Surveyors press owners to fill flats above shops
FINANCIAL institutions are looking like poor estate managers by letting flats go empty over shops and other town centre businesses, says the Royal Institution of Chartered Surveyors. The RICS calculates that more than 80,000 people now homeless or living in unsuitable accommodations could be housed if just 80 of these institutions changed their policy.
Some owners of town centre properties are now seeing the sense in letting previously vacant flats, gaining rent and security as a result. Boots is renting out flats on the market, and Norwich Union has assisted RICS in a new scheme at Haywards Heath in Sussex.
Last month a single-parent family moved from a hostel into a flat over a shop as tenants of the Mid- Sussex Housing Association. The cost of refurbishing the property were met by the association with a grant from the local council. Property owner Norwich Union and leaseholder QS Familywear co-operated in enabling the project.
RICS says many more empty flats could be let if the owners co- operated; the retailers themselves are often prevented by the terms of their leases from sub-letting.
As part of the Spare Space? campaign, RICS representatives are visiting financial institutions that own an estimated 80 per cent of the properties deemed sutiable for occupancy. The campaign chairman, Michael Newey, said the effort may be extended to encouraging shareholders to put pressure on companies to change policy.
'At a conservative estimate, there are 100,000 suitable flats lying empty,' Mr Newey said, adding that the Government had put the figure in London alone at 93,000.
'Eighty per cent of these are owned by 80 organisations, and the decisions of these 80 probably have more effect than the policies of local authorities. The prohibition in leases of anyone living or eating on the premises is writing off large numbers of properties.'
Both RICS and the Institute of Housing have called for 100,000 new properties a year to be built to deal with the housing shortage. Mr Newey suggested that a policy review by property owners could therefore save large amounts of green belt land from development. 'It is a matter of releasing the land's hidden resources,' he said.
The advent of assured short- hold tenancies, which do not provide security of tenure, should have encouraged property owners to review practice on leases, he added.

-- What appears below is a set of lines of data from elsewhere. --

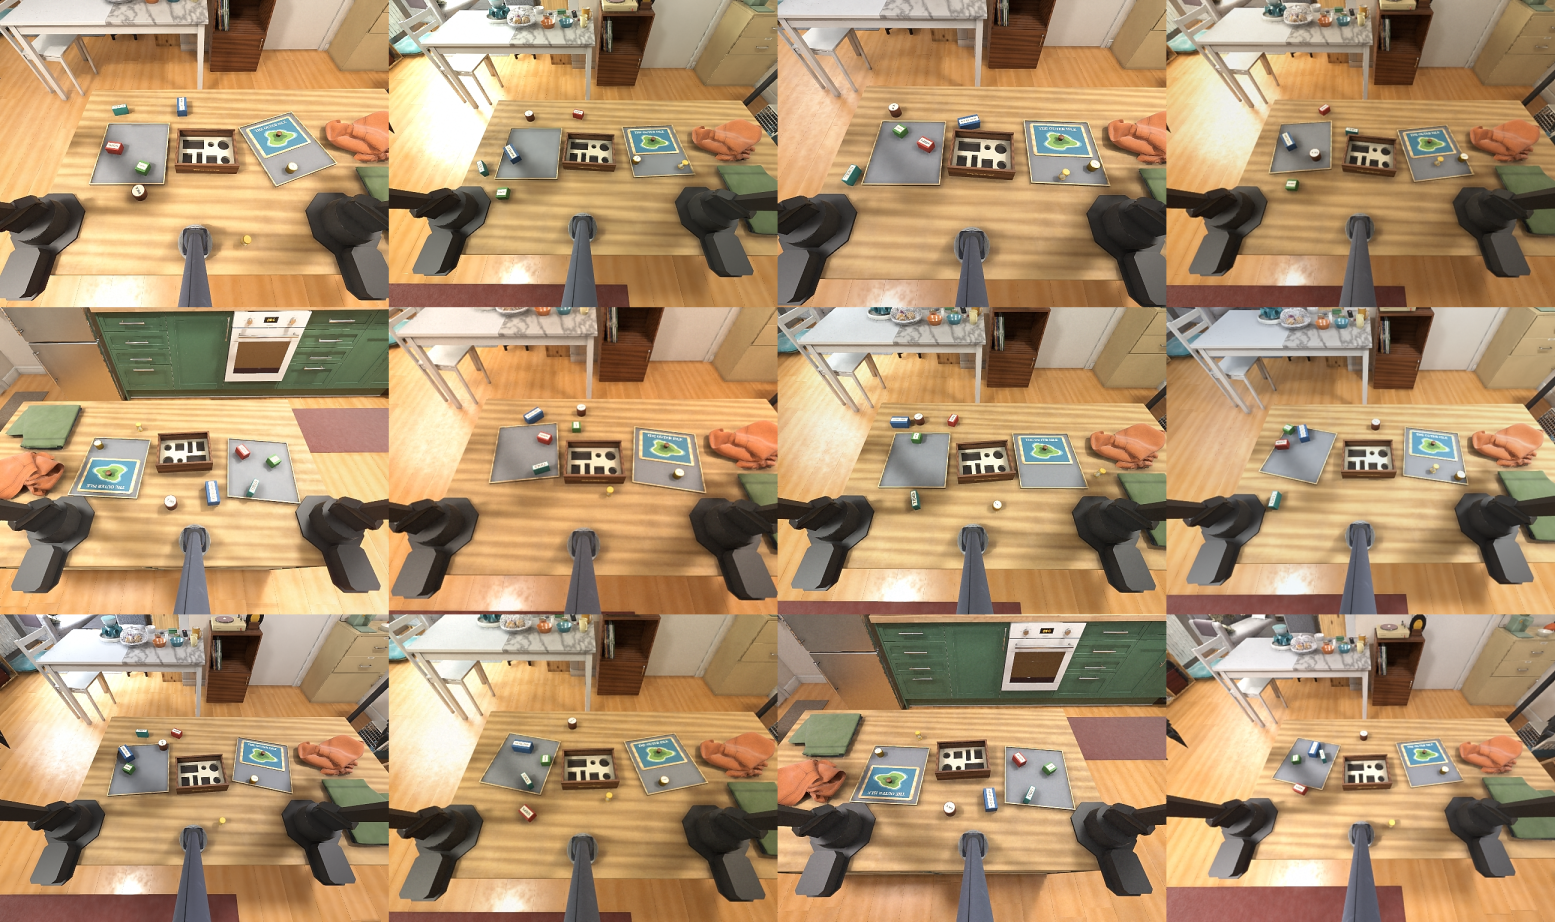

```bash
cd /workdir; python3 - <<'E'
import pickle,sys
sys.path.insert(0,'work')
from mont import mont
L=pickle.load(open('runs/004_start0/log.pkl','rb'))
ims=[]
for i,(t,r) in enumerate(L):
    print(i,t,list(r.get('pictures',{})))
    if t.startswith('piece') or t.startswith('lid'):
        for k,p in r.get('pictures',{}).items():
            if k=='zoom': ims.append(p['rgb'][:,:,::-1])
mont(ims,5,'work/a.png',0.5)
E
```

The RICS initiative has attracted criticism, however, from the Living Over The Shop scheme funded by the Department of Environment and the Housing Corporation. Ann Petherick, director of LOTS, said: 'They have duplicated what I have already done. It is unfortunate RICS got involved at all. There are structural reasons for the problems, and the institutions have no control over what happens once a property is leased. They can't take the initiative. The wording of leases can only be changed once owners see the successes - not by people telling them to do it. Things won't change overnight,' she said.